Harvard’s leadership aren’t alone in their attempts to avoid the P-word. Gay’s resignation has been used by several commentators to divert attention from her transgressions. They portray her as the victim of right-wing smear campaigns. By ignoring the evidence, these commentators push academic ethics to absurdity. Consider the Associated Press which renamed plagiarism as a new conservative weapon to undermine higher education. Nikole Hann-Jones , a New York Times writer, claims that “academic liberty” also protects the ability to plagiarize. Many supporters of Gay, both in journalism and academia, have attacked the journalists who exposed her transgressions. Aaron Sibarium and Chris Rufo and Chris Brunet and others have acted in “bad faith,” and they must be excluded from the discussion, regardless of the evidence.
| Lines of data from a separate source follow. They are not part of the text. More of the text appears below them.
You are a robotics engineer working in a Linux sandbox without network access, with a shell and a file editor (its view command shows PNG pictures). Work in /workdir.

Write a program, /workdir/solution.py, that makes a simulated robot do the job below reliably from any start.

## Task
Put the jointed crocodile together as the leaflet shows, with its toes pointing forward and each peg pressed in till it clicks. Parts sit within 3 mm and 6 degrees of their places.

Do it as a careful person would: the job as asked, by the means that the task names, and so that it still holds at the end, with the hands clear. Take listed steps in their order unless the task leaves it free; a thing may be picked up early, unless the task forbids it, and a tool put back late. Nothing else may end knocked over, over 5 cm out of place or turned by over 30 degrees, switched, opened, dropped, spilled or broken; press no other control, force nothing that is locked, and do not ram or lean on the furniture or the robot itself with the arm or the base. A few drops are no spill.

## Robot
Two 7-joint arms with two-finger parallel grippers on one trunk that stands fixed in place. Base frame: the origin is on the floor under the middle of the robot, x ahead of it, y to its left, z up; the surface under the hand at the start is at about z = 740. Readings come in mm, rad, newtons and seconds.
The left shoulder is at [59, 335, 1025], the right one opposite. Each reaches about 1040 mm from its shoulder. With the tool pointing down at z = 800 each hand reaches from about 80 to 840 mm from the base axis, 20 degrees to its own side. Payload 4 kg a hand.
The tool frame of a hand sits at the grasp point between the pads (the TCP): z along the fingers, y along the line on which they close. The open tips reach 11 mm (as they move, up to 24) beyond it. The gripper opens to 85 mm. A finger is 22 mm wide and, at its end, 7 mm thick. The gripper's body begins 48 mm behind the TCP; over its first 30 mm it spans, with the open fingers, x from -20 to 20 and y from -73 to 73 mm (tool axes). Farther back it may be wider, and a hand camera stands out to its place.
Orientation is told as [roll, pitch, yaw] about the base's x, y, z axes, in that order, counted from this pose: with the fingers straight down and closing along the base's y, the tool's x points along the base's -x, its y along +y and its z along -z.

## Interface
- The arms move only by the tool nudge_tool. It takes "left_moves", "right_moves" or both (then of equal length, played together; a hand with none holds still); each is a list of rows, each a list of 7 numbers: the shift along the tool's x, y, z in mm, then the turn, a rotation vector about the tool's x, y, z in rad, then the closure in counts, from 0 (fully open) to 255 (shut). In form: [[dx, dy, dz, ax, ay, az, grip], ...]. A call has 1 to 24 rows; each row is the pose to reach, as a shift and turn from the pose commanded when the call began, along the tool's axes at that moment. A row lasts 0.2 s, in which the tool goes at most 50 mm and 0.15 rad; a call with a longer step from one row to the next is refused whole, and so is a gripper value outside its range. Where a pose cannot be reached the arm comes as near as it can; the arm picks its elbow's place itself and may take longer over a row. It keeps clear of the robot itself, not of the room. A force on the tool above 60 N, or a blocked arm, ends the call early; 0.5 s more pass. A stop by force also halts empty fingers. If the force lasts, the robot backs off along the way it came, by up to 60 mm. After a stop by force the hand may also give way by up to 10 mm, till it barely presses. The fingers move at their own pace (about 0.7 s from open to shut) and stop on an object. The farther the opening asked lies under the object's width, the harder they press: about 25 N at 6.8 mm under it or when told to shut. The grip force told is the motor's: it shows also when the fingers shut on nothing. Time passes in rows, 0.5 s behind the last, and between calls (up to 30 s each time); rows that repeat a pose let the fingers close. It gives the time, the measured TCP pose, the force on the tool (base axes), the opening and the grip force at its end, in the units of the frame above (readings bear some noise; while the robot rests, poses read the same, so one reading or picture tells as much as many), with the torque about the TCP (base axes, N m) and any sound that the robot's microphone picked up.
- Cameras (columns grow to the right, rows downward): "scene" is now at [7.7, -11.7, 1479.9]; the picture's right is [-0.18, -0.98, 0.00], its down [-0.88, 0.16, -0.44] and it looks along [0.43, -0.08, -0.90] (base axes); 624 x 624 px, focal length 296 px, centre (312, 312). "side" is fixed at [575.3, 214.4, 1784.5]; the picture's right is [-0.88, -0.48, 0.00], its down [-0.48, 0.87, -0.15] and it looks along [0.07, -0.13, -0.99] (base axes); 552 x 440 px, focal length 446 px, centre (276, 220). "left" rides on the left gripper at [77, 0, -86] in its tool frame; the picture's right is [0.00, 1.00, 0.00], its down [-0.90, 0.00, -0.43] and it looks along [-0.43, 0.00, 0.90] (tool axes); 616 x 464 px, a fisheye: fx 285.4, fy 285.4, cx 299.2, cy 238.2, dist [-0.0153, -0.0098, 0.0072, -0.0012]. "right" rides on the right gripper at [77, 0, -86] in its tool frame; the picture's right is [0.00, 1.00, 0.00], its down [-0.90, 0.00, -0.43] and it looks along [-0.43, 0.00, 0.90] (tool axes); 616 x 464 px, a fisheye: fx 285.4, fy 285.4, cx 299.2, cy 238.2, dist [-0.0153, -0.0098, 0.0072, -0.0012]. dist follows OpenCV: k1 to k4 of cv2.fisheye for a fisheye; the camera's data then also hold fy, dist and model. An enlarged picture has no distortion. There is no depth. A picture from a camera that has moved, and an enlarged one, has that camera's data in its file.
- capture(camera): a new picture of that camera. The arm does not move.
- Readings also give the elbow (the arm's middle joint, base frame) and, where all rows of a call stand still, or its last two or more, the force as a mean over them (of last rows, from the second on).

Labeling critics “bad faith” actors is a weapon that has been used by the left to bury factually accurate allegations of academic misconduct. This defensive pattern was evident in the controversy surrounding Emory University history professor Michael Bellesiles during the early 2000s. Bellesiles’s book Arming America became a bestseller in academia primarily because it bolstered current arguments for firearms regulations. After researcher Clayton Cramer found evidence that Bellesiles had falsified sources and made unsupported statements based on nonexistent historical records the academic community rallied around him. American Historical Association adopted a resolution portraying Bellesiles a victim of harassing, and many scholars attacked Cramer for his “bad faith” criticism with connections to the firearms industry. The American Historical Association only changed its tune after the evidence was too overwhelming to ignore. This led to Bellesiles resigning and his Bancroft Prize being revoked.

Last year I found evidence of possible plagiarism in the work of Kevin M. Kruse. He is a Princeton historian, and a left-wing Twitter celebrity. Kruse, like Claudine, copied text without citations or quotation marks. Kruse, in one instance, copied the thesis from another author’s dissertation, changing only its location from Detroit, to Atlanta. The Chronicle of Higher Education reviewed Kruse and concluded “What Kruse did is plagiarism by any definition”; to Kruse supporters, however, I was considered a “bad-faith act” for simply disagreeing with Kruse’s progressive politics. Princeton’s deflection was a copy of Harvard’s. defended the plagiarism by claiming that it was “careless pasting and cutting.”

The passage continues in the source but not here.